For Sebastian Devaraj, honorary president of the Karnataka Garment Workers Union (KOOGU), GLU’s conflict with Shahi triggers a sense of deja vu. This was “exactly the pattern” the supplier followed when KOOGU, who represents 215 workers in Shahi’s Unit 8, fought to bring its members’ concerns to the table, he said.
“They blame the workers, throw them out and see what the strength of the union or workers is to withstand it.”
Shahi’s recognition of KOOGU was hard-won, Devaraj said. As in Unit 20, workers in Unit 8 faced “very crude and violent” treatment from their managers. Employees who campaigned for better working conditions, including improved drinking water, higher wages and bus transportation were subjected to physical beatings, caste- and sexual-based verbal abuse, death threats and mass terminations.
It was only when the Worker Rights Consortium (WRC), a Washington, D.C.-based labor-rights organization, intervened in 2018, publishing a report that detailed its investigation of the abuses, that Shahi agreed to sign a Memorandum of Understanding (MOU) with KOOGU, dismiss a number of the offending managers and reinstate the fired workers, the union said.
Devaraj said that conditions at Unit 8 quickly improved, not least because the MOU gave KOOGU space for “legitimate open union activities.” Thanks to the efforts of female union leaders on the production floor, there has also been a “drastic reduction” in gender-based violence and harassment, and general attitudes toward women have greatly improved. Even anti-union behavior is less “in your face” and workers have been able to discuss union matters during their lunch hour, which was unheard of before, Devaraj said. Neither can workers now be fired without due process.

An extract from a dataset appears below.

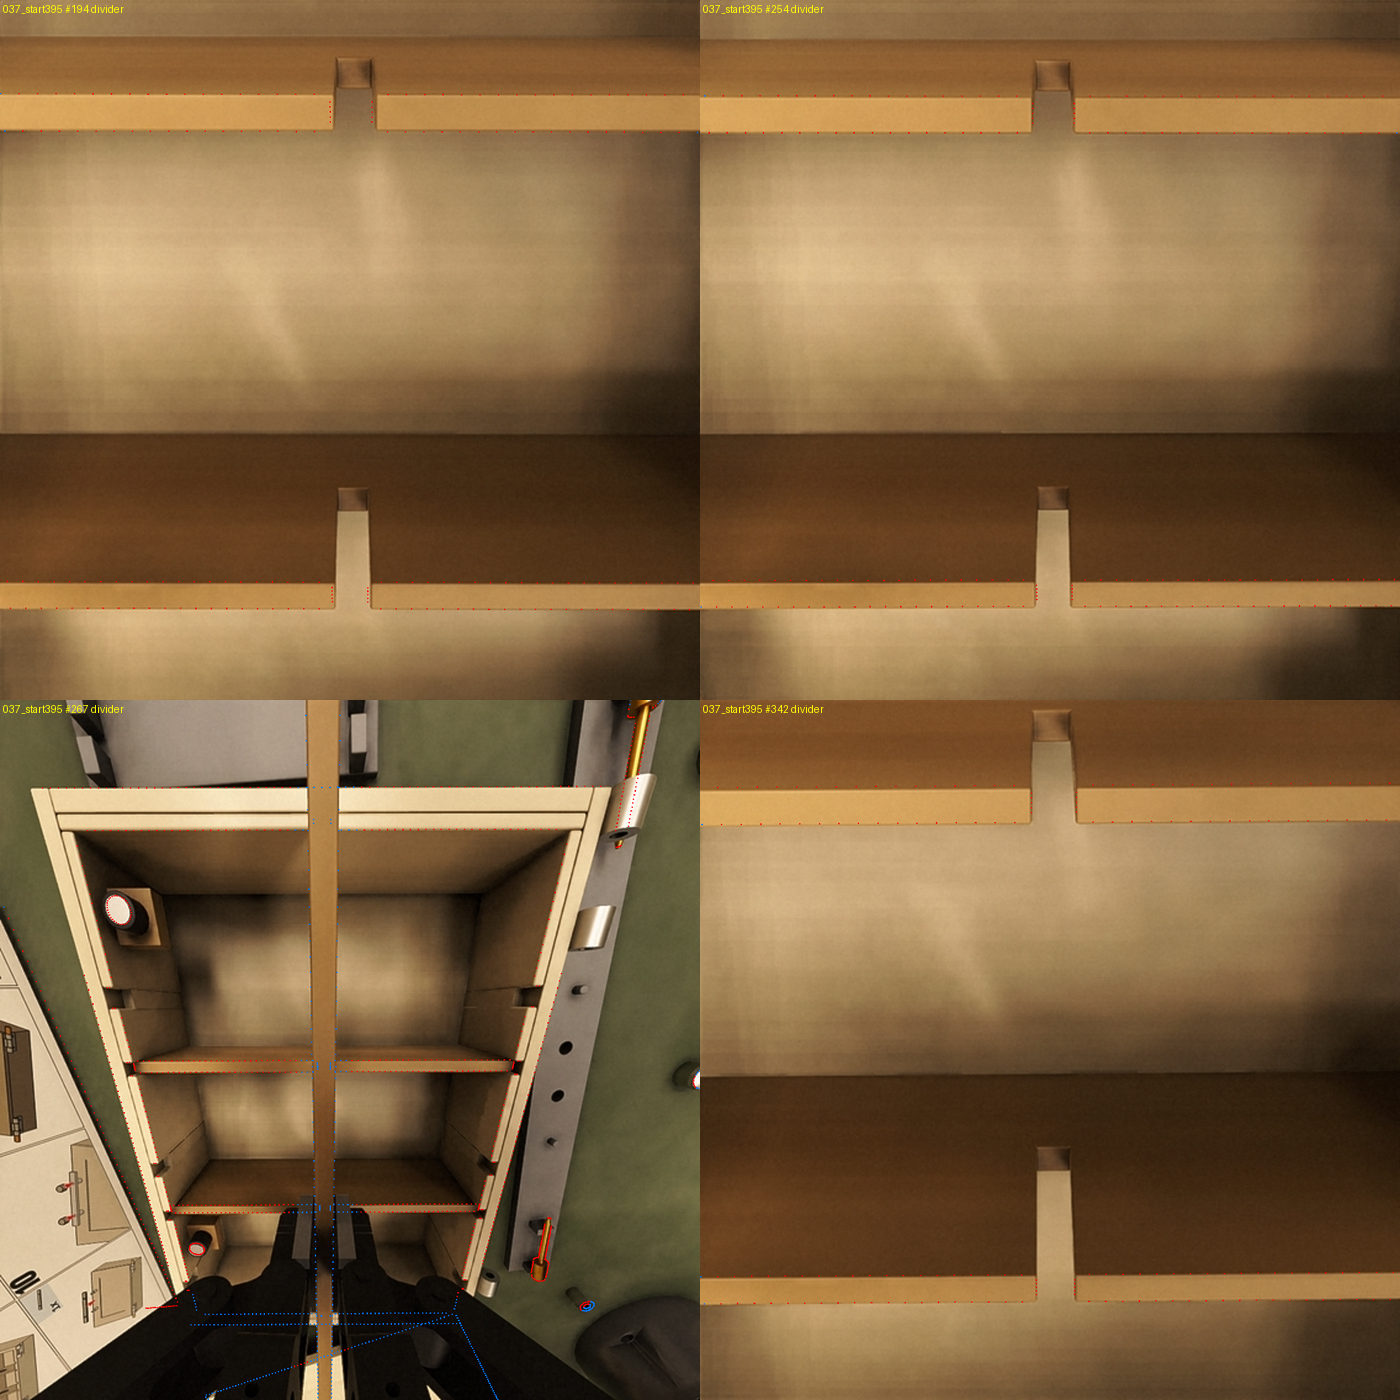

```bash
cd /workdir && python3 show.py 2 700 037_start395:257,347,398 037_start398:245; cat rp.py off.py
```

The managers of Unit 20 now engage regularly with the union. “This gives us some amount of say inside the factory,” he said. “If somebody misbehaves, some of these worker representatives will go and talk to the management and resolve the issue.” KOOGU has also raised its concerns with Shahi about its lack of dialogue with GLU.

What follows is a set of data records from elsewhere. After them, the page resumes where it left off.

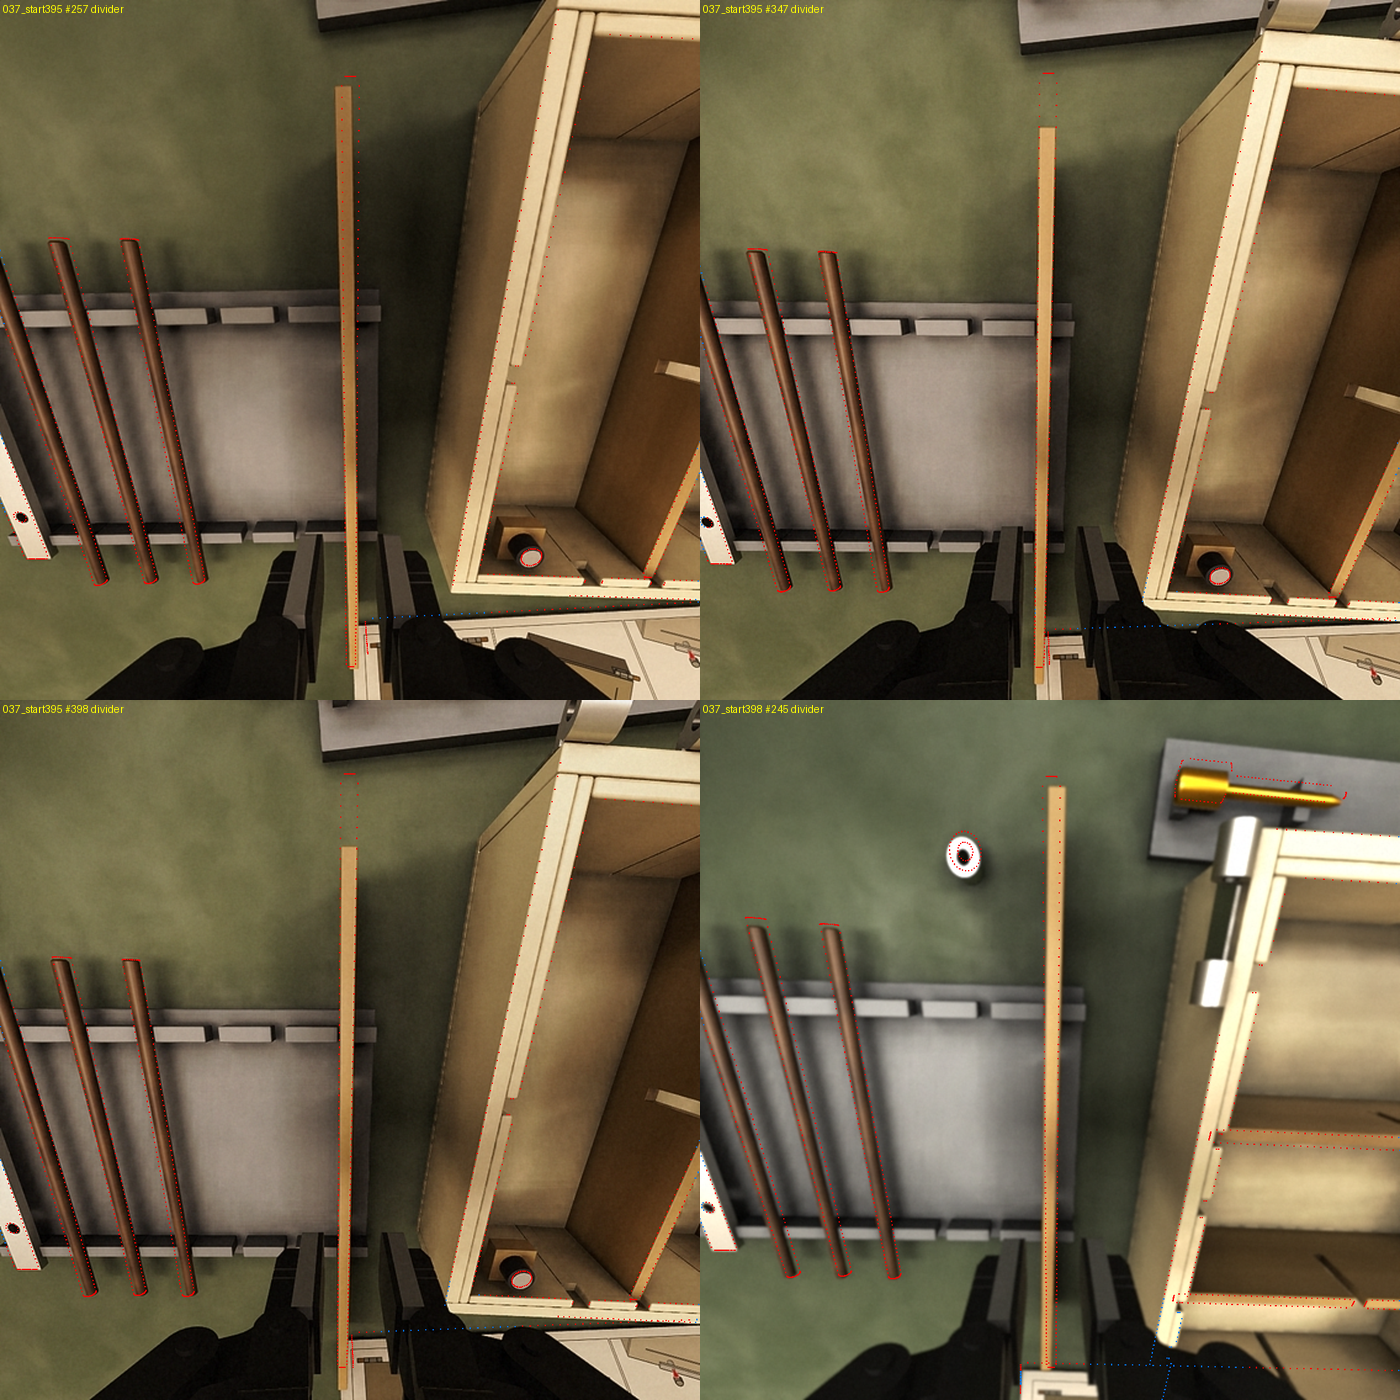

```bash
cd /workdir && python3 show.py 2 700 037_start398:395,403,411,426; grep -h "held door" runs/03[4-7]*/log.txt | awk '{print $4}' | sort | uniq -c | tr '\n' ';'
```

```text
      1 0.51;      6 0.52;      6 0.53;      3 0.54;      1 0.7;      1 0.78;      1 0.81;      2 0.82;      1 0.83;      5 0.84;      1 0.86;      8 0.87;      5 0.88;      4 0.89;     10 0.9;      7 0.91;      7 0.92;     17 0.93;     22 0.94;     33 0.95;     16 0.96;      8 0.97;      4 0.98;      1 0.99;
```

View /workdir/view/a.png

Do brands deserve some blame?
Ben Hensler, general counsel at the WRC, isn’t surprised that union outreach to brands and retailers has largely proven ineffective. More often than not, brands and retailers tend to take a less than hands-on approach to worker issues at their suppliers until it blows up in the media.

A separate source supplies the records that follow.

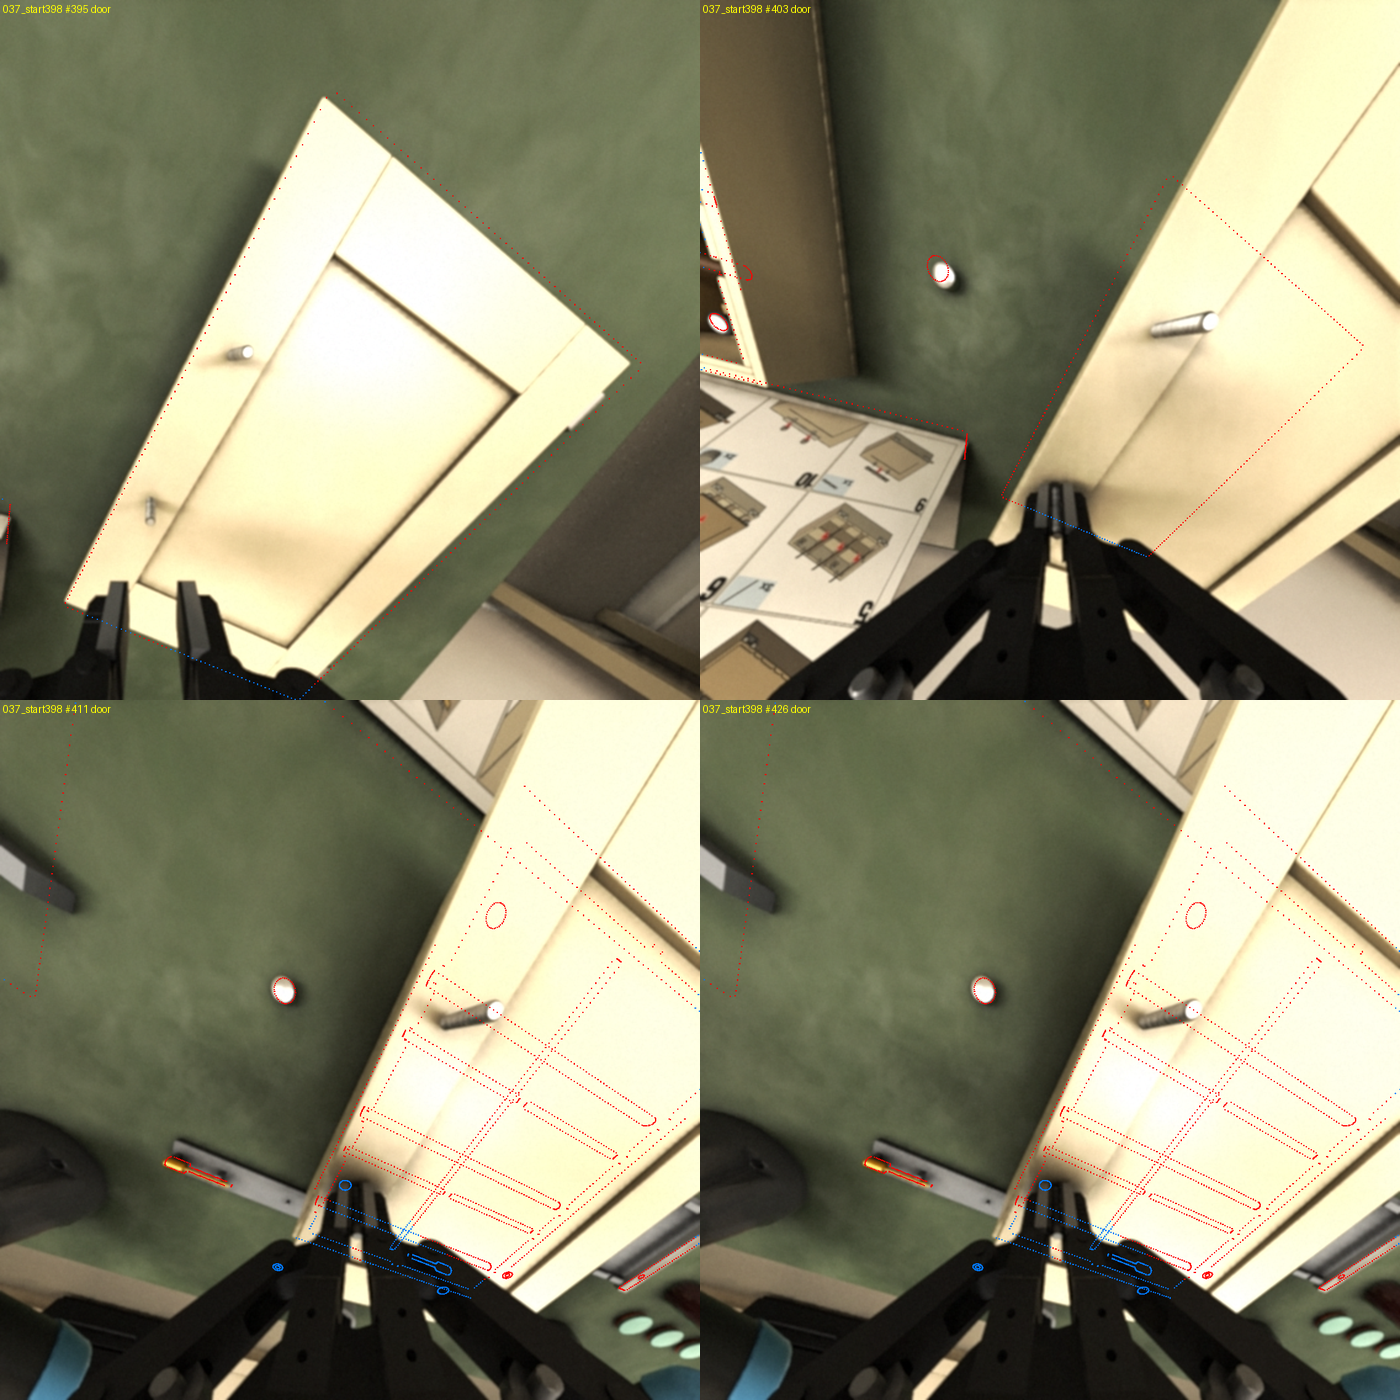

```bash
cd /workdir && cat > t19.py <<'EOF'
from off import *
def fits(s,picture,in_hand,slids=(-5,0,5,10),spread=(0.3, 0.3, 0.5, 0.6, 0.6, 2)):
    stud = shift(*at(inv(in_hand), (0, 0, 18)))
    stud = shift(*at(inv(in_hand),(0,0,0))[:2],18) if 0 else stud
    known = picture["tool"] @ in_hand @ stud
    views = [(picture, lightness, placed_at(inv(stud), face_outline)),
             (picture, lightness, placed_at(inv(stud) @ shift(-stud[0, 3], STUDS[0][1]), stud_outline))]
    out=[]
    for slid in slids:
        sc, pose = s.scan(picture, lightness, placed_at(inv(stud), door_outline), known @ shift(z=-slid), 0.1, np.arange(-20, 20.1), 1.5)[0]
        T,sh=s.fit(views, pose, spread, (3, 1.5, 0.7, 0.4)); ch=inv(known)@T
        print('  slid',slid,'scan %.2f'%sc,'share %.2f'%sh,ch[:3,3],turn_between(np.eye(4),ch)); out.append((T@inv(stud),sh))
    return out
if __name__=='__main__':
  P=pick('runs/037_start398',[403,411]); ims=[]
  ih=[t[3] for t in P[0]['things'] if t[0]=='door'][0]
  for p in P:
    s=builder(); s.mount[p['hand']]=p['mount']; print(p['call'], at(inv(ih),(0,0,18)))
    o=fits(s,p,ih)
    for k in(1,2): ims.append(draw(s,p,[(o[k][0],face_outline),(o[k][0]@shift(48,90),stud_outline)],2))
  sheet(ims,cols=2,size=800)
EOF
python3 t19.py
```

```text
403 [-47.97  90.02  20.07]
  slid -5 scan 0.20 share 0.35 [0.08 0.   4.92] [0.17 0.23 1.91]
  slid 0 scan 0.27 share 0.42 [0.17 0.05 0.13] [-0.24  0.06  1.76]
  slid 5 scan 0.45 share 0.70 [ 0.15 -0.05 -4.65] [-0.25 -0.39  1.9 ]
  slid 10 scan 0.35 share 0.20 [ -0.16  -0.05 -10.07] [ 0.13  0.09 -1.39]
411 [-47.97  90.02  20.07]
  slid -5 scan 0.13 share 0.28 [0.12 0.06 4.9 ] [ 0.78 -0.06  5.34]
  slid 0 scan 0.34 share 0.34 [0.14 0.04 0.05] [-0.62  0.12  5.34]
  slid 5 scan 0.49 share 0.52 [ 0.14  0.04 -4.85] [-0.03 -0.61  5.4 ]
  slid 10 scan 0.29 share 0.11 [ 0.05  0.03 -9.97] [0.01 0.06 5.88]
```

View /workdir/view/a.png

“Before they’re held to external scrutiny, brands are quite consistently willing to take the word of factory management for what happens rather than conducting an independent inquiry that takes seriously worker accounts of what happened to them,” Hensler said.
“And you see that over and over again,” he added. “You saw that with the minimum-wage situation in Karnataka, where local factory management said the case is still tied up in court, even though there was a court ruling that the wage increase was payable; it’s not just freedom of association.”
The AFWA report said that the pandemic has “laid bare the structural inequalities within global fashion supply chains that are perpetuated and reinforced by the business models and purchasing practices of fashion brands.” In trying to boost their bottom lines through exploitative purchasing practices, it added, brands and retailers are perpetuating what it describes as the “garment industry trauma complex.”
Padma and workers like her just want to be heard but they say they feel voiceless. She said that Shahi has refused to speak to the union about her situation, saying it can only discuss matters with her or her husband.
“Who is going to listen to our complaints?” she asked. “Who is giving justice for us? This is the situation of the factory. We are asking for justice.”